Friday, September 9, 2016

♥~Traumatic Experience with Puppies(Must Read)~♥


Hello... First, I sincerely wish you read this because i hope to raise your awareness, in case you did the same mistake as i did...

Well... I'm writing this on the train, because I couldn't sleep & I figured this post is gonna be very long-winded, why not get some parts done while I have nothing to do right...

Am on my way to KL for job interview, just in case you wonder, haha... Ok let's get this started..

Actually I've been struggling whether or not to write this down because it brings up so many sad memories, and I've been thinking whether to use English or Chinese as this post is really important and serious for me... But now i guess you know both the answers...


12/8/16 Friday

As usual, mommy drove Bb to Ipoh for his English tuition while grandpa & I were gonna stay home for the night...

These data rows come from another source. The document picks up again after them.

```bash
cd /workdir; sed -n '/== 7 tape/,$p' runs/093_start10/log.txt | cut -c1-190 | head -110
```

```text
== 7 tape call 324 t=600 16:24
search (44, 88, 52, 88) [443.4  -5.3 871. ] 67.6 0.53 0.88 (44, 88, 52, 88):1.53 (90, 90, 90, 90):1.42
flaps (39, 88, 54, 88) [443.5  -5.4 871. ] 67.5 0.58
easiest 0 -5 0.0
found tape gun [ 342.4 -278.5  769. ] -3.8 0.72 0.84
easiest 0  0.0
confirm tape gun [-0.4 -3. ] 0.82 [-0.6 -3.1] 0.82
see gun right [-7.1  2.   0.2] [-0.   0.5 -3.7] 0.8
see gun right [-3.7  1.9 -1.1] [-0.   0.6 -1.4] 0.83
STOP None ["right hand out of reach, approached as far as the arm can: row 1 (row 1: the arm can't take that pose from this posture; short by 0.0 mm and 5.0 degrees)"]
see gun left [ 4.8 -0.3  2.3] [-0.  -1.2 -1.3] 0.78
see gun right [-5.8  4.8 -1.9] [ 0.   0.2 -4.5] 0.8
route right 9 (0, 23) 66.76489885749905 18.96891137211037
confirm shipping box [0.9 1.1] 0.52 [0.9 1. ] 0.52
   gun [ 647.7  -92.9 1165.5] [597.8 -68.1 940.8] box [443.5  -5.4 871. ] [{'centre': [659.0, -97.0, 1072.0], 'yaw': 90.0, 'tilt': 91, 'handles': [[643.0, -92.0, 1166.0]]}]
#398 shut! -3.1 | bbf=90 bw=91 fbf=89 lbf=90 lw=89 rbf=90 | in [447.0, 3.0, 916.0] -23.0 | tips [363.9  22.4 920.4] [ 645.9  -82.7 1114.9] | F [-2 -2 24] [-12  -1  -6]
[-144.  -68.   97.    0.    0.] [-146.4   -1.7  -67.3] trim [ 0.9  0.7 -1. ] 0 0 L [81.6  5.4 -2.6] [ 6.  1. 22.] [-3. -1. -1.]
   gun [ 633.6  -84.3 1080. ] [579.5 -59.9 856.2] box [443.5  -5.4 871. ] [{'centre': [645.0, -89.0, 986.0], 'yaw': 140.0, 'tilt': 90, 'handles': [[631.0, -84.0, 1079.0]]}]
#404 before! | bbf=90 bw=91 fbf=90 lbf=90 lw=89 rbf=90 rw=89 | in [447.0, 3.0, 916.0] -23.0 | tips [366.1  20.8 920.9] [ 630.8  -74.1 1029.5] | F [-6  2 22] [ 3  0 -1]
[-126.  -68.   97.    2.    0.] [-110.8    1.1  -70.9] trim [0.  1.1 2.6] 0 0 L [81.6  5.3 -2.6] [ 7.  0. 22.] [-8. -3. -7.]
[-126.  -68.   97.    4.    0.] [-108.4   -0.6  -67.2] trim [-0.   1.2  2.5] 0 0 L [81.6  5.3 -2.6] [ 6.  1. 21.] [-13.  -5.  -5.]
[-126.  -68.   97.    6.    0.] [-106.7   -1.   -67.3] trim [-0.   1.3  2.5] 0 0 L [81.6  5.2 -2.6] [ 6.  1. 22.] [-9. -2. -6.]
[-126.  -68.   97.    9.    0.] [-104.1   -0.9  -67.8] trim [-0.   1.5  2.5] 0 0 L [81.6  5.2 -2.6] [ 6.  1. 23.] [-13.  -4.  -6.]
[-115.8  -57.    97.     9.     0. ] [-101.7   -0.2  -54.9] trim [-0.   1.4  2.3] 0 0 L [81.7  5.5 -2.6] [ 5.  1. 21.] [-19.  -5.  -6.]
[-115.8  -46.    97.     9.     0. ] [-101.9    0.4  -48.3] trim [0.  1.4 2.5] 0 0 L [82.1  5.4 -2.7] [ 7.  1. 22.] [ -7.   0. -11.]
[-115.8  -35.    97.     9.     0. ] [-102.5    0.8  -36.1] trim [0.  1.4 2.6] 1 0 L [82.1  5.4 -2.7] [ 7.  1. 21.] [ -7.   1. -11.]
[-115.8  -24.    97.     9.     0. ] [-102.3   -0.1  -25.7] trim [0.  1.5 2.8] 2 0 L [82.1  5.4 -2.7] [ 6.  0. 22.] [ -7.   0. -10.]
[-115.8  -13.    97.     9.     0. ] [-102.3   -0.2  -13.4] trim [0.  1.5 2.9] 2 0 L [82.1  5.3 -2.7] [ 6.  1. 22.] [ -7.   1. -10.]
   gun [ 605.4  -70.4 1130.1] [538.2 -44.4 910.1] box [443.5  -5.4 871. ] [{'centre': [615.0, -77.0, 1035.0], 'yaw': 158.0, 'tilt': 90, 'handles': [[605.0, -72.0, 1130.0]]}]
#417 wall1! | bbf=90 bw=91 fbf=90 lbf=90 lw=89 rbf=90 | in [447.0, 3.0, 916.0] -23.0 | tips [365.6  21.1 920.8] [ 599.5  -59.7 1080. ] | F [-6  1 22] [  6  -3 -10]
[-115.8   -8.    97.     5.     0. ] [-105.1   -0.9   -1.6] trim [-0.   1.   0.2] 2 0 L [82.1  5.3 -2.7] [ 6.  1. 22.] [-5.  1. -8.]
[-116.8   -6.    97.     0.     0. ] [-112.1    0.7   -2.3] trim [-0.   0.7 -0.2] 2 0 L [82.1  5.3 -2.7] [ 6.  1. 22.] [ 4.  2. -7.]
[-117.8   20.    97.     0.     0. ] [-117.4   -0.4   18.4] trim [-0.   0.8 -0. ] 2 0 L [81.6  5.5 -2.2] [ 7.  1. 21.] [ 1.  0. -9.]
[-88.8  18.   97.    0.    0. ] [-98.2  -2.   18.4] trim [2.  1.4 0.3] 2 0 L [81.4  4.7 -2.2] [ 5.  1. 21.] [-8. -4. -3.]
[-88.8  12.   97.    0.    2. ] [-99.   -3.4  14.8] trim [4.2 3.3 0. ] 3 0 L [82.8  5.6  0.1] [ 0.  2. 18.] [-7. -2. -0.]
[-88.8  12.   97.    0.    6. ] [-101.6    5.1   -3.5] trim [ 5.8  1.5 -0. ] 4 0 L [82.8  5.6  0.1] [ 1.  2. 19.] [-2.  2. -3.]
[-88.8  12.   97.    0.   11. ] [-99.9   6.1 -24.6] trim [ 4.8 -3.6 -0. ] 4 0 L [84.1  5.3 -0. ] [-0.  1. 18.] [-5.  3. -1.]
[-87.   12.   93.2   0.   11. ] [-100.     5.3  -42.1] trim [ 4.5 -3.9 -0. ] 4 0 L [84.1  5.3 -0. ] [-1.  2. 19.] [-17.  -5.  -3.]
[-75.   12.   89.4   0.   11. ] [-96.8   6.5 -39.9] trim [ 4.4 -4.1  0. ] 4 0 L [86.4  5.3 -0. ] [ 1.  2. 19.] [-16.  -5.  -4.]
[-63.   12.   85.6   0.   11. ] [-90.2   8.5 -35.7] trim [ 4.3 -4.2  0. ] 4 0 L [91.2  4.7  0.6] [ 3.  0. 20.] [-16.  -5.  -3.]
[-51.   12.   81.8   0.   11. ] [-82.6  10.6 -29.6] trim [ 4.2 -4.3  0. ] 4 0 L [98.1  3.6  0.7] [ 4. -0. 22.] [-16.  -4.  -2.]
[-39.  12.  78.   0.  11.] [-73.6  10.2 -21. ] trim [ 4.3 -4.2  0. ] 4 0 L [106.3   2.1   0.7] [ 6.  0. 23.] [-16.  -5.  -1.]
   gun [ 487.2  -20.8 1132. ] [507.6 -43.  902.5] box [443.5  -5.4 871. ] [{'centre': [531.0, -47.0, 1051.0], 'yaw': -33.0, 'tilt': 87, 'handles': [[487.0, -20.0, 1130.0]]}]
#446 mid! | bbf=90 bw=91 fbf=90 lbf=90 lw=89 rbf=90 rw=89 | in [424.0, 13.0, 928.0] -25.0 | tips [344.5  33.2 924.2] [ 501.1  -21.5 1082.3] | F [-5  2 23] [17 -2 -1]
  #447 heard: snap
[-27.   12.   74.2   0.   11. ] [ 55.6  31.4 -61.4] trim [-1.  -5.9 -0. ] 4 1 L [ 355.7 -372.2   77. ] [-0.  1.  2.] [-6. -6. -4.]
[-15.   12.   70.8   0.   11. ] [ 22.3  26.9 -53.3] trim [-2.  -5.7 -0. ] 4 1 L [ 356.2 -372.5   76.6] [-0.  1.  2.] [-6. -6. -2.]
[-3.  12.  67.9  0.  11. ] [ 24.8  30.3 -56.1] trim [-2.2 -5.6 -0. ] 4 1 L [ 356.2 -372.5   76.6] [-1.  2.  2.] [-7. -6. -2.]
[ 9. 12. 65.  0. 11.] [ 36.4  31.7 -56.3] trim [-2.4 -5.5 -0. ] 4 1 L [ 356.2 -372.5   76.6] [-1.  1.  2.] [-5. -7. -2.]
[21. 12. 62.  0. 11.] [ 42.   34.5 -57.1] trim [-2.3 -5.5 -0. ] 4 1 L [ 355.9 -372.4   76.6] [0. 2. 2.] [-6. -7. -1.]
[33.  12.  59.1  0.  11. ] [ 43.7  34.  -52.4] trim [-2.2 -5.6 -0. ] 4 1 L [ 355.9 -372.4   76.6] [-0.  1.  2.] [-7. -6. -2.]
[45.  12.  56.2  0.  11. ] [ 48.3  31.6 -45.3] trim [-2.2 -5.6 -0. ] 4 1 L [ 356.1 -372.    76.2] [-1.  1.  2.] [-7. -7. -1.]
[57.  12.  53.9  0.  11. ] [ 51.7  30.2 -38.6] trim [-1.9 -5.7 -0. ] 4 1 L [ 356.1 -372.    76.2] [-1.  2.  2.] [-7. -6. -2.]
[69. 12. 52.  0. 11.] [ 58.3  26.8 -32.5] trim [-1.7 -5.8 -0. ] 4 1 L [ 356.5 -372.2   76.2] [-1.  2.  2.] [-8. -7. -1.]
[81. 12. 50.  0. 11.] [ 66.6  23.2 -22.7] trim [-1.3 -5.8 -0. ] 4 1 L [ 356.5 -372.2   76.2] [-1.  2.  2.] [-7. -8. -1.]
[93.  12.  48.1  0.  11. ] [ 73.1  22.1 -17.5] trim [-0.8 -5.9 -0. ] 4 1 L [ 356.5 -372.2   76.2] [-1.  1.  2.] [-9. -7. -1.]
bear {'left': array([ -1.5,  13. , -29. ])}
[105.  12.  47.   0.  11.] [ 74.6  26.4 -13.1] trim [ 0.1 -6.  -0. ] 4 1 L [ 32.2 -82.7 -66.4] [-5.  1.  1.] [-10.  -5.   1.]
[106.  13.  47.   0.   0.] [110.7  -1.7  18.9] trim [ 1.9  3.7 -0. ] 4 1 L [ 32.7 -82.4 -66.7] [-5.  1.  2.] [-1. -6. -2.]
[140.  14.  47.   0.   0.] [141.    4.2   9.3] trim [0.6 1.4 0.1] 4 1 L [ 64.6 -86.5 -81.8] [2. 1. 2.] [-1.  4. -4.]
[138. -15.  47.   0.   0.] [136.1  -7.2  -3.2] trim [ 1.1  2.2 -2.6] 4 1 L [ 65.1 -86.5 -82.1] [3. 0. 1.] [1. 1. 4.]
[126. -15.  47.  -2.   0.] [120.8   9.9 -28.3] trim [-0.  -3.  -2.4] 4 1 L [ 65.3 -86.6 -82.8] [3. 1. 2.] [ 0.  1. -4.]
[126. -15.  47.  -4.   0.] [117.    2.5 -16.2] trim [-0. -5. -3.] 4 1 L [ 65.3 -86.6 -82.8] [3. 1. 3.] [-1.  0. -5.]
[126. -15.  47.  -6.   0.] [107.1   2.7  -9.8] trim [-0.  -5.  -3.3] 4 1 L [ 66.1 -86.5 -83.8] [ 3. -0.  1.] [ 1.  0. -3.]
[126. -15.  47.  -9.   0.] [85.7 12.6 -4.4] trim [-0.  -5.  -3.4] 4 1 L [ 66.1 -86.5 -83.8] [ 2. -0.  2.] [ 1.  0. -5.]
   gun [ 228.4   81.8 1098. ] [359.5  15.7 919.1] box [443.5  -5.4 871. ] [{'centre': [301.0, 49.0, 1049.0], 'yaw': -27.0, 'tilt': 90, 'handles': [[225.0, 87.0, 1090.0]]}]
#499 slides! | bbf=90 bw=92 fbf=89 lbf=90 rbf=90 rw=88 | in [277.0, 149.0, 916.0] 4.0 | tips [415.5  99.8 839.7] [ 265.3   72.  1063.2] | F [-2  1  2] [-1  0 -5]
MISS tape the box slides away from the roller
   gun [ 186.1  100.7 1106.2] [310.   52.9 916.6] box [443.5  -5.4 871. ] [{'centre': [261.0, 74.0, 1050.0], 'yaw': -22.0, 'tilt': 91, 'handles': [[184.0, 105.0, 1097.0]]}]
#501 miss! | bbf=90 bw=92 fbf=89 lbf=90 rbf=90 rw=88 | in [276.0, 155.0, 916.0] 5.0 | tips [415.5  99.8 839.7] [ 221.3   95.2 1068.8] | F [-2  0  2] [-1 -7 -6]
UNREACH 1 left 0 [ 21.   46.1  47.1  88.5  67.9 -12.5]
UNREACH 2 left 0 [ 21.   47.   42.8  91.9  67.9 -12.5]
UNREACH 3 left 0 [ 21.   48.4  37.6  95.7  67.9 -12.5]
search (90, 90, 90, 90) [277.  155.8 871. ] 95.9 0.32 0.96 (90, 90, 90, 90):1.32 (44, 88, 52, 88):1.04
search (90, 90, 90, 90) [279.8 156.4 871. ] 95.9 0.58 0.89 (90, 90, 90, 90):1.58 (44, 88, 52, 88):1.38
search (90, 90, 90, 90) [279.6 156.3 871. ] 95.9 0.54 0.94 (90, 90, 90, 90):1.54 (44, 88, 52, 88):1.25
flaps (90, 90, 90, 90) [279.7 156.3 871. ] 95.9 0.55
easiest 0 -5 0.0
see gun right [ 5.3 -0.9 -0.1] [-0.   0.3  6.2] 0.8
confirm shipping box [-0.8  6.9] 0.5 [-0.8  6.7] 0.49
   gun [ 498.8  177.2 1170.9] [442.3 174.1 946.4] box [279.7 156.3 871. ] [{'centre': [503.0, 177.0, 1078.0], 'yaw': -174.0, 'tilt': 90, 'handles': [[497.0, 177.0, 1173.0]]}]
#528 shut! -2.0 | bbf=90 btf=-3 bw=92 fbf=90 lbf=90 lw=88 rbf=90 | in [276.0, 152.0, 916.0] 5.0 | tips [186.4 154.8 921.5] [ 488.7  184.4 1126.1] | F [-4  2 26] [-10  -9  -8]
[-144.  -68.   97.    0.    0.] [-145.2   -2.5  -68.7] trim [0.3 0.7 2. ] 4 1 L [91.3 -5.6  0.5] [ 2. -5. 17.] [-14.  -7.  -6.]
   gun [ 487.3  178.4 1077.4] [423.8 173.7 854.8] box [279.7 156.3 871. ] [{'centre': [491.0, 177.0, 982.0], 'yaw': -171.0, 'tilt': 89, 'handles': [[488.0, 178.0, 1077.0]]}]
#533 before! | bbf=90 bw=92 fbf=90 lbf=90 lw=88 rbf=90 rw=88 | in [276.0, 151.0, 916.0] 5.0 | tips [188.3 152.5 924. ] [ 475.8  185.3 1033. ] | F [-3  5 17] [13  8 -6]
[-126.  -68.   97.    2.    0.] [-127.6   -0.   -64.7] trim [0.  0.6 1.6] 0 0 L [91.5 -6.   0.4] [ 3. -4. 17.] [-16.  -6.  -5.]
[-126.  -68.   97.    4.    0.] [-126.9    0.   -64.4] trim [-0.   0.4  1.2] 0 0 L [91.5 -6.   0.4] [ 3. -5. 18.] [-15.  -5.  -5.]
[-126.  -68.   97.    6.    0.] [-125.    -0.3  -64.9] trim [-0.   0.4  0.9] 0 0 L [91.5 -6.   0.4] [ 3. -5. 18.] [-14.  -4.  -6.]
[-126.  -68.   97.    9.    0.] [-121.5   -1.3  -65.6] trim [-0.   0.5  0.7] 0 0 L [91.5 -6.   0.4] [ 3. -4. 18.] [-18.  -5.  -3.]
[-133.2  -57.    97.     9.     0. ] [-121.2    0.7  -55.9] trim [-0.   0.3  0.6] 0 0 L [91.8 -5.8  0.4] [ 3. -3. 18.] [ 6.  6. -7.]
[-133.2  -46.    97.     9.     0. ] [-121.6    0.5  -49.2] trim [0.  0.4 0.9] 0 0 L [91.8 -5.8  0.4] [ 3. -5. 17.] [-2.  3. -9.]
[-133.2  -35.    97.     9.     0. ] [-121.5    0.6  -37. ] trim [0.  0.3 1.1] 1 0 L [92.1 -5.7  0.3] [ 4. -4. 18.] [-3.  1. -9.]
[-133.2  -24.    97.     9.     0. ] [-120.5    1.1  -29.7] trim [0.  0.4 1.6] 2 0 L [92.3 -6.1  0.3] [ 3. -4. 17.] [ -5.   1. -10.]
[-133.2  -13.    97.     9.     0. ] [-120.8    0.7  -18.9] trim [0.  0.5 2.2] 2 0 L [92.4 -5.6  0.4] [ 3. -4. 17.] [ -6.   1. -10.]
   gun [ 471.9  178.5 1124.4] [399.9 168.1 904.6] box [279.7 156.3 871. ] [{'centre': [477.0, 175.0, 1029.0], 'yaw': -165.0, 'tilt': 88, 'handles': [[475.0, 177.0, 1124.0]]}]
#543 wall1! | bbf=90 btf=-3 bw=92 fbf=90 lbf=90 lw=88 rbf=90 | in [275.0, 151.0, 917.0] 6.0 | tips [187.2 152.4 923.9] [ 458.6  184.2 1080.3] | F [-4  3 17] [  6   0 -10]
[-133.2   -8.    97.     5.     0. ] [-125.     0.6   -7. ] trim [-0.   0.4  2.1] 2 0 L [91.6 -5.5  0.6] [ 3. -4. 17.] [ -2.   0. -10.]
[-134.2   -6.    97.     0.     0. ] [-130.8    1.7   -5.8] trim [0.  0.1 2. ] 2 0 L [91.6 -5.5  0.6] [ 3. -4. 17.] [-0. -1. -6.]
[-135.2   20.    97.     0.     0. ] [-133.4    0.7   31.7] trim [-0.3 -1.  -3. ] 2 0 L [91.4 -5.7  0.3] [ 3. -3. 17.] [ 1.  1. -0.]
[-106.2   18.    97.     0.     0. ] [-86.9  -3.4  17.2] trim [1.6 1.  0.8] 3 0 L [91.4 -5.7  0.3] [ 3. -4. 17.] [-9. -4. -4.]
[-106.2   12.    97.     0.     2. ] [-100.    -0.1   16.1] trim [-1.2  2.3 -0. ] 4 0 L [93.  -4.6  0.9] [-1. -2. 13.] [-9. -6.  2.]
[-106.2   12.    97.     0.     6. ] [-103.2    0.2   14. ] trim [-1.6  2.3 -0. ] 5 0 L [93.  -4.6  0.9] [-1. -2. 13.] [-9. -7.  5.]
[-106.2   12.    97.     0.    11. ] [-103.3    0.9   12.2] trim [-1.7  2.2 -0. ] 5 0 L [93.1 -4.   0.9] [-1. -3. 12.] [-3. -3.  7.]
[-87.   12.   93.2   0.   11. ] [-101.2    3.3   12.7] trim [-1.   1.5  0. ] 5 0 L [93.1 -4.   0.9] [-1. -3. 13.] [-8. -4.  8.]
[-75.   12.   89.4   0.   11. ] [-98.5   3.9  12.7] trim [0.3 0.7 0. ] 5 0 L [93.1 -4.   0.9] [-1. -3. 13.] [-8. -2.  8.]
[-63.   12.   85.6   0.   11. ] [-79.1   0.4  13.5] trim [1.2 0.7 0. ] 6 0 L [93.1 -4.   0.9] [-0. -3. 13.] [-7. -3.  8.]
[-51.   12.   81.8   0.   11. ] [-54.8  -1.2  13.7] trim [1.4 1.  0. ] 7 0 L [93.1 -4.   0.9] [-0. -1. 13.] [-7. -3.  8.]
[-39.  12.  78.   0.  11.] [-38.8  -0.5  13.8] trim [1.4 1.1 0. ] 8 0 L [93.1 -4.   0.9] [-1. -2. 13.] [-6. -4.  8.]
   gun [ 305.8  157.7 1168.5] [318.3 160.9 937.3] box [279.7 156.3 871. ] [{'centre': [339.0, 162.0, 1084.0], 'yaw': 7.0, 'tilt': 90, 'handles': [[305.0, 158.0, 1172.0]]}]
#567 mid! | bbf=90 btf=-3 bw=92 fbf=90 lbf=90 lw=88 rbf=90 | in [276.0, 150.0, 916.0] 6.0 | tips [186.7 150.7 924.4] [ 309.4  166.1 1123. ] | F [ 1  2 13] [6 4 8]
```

After dinner, I went for my bath & I heard kittens meowing... Was wondering where did the voices come from, but since there's always a few stray cats in neighbourhood, I didn't give much thought... It was around 7.30pm...

Was in my bedroom playing this singing app 欢歌 until mommy shouted :" Voonnie! Do you know Lexie gave birth already?" It was 11pm when mommy & Bb got home...

Rushed downstairs & helped... We knew Lexie was pregnant, but never thought the babies came so fast, was expecting at least one more week until she gave birth... Some of the puppies dropped into the drain & we had to use torch light to spot them then save them one by one...

Lexie was all panicked like she didn't know what to do... I was devastated, the kittens voices I heard earlier were actually the crying from these newborn puppies... Why didn't I bother???? They were crying for help for like 4 hours???? I blamed myself so so much for that, i still do...

There were total 8 puppies, 1 died, 7 left... I used hair dryer to blow them dry & we thought the puppies must be hungry, so we fed them HL milk as that's all we got...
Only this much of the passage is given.